He reached into his interior suit pocket and brought out a folded page that looked like it had been ripped from a magazine. “It’s a long story, but it starts with this. I was waiting to see my doctor last month when I read this in a magazine.”
He handed her the page, and she immediately recognized it. It was the article in Southern Living about her candy. She found herself smiling, because her initial thought amused her. Was this her first fan?
“I have this bad heart, you see. Oh, it’s nothing serious. I’ve got my pills for it. That’s why I was at the doctor’s office. My kids always make sure I go to my appointments. I saw this story about you, and I knew I recognized your name. When I looked you up on my granddaughter’s computer, I found this, too.”
He took another page out of his pocket, this one a photocopied interview Claire had given to a popular foodie blog called “Sweet Baby Mine,” right after the Southern Living article hit the stands.

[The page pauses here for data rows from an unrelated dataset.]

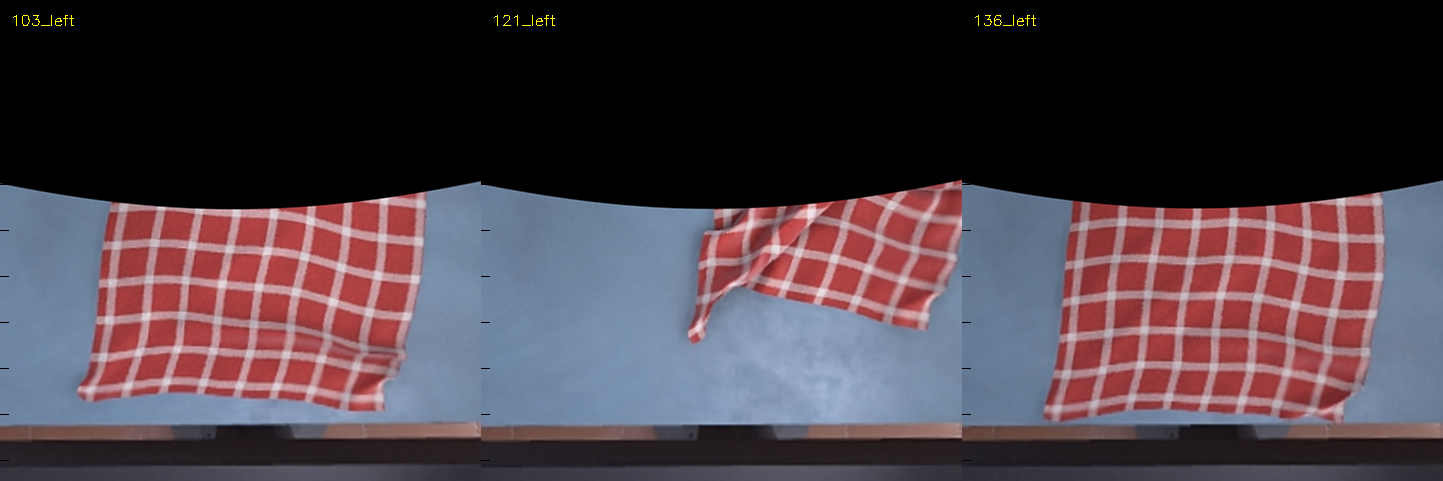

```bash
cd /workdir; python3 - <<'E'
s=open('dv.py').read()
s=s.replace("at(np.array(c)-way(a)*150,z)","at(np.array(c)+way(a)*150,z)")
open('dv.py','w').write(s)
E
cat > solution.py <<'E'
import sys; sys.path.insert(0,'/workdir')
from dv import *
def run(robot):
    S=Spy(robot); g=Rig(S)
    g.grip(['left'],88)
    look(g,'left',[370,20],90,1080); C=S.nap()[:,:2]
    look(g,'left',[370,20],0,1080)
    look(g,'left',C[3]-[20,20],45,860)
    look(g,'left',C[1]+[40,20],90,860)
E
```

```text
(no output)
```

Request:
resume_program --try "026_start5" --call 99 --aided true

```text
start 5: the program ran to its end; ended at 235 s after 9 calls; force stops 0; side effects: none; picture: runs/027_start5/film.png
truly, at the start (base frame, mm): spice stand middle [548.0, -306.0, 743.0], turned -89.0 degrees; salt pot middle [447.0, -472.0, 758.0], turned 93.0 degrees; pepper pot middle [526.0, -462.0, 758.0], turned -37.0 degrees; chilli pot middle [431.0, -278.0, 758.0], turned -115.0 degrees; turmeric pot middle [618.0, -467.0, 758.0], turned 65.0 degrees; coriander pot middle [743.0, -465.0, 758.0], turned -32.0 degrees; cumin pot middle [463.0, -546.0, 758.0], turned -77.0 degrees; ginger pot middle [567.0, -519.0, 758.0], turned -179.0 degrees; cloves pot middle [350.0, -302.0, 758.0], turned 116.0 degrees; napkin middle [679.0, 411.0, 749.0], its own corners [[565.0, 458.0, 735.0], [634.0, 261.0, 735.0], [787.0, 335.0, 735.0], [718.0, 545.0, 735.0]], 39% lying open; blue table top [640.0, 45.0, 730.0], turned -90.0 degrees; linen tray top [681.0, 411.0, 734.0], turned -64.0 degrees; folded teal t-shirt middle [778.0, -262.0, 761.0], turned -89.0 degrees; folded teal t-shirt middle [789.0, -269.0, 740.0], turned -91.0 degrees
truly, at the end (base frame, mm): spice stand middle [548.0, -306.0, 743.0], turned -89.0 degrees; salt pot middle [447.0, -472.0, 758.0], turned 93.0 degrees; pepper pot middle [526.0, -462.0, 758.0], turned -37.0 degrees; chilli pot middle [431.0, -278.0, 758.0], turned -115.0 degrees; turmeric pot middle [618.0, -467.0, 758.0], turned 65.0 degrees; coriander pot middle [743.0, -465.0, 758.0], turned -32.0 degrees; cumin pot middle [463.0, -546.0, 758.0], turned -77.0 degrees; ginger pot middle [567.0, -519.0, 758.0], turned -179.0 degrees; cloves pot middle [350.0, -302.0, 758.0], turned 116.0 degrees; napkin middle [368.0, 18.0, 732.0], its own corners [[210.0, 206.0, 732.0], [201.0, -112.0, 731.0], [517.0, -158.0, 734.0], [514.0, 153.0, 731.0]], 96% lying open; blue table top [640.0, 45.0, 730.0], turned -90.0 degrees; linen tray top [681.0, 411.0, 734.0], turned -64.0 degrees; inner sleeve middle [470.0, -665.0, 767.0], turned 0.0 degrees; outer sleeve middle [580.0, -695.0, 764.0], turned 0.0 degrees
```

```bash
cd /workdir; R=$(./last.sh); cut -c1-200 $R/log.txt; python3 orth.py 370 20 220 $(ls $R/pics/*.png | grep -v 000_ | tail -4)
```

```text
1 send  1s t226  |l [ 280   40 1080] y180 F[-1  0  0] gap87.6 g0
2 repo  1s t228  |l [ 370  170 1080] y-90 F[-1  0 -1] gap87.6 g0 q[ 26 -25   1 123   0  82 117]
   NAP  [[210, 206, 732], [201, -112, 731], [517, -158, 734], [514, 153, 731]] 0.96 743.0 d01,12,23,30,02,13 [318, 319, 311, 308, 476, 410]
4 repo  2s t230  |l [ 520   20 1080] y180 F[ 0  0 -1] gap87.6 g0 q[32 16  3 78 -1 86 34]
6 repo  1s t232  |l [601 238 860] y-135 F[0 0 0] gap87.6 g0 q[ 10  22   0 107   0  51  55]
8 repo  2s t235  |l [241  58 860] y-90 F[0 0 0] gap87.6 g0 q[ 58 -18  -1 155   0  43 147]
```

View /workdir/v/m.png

She’d given a lot of interviews back then, giddy with it, before everything got so busy, so complicated.
He had not one but two features about her? Who was this person?
“I’m an old man now,” Russell said. “Before I die, I had to set this straight. I had to come see you. You see this quote, right here? If you’ll allow me,” he said, taking the page of the blog interview back from her. “You say here, ‘If I weren’t a Waverley, then these candies wouldn’t sell. Because what I’m selling is my name, my heritage. Waverley women are mysterious and magical women with a long and well-known history in the South. These candies are their candies, made from their secrets. Their blood flows through me. That’s what makes the candy special. That’s what makes me special.’”
Claire raised her brows at him when he finished reading.
“This article, you see, it’s all wrong,” he said.
“What do you mean?”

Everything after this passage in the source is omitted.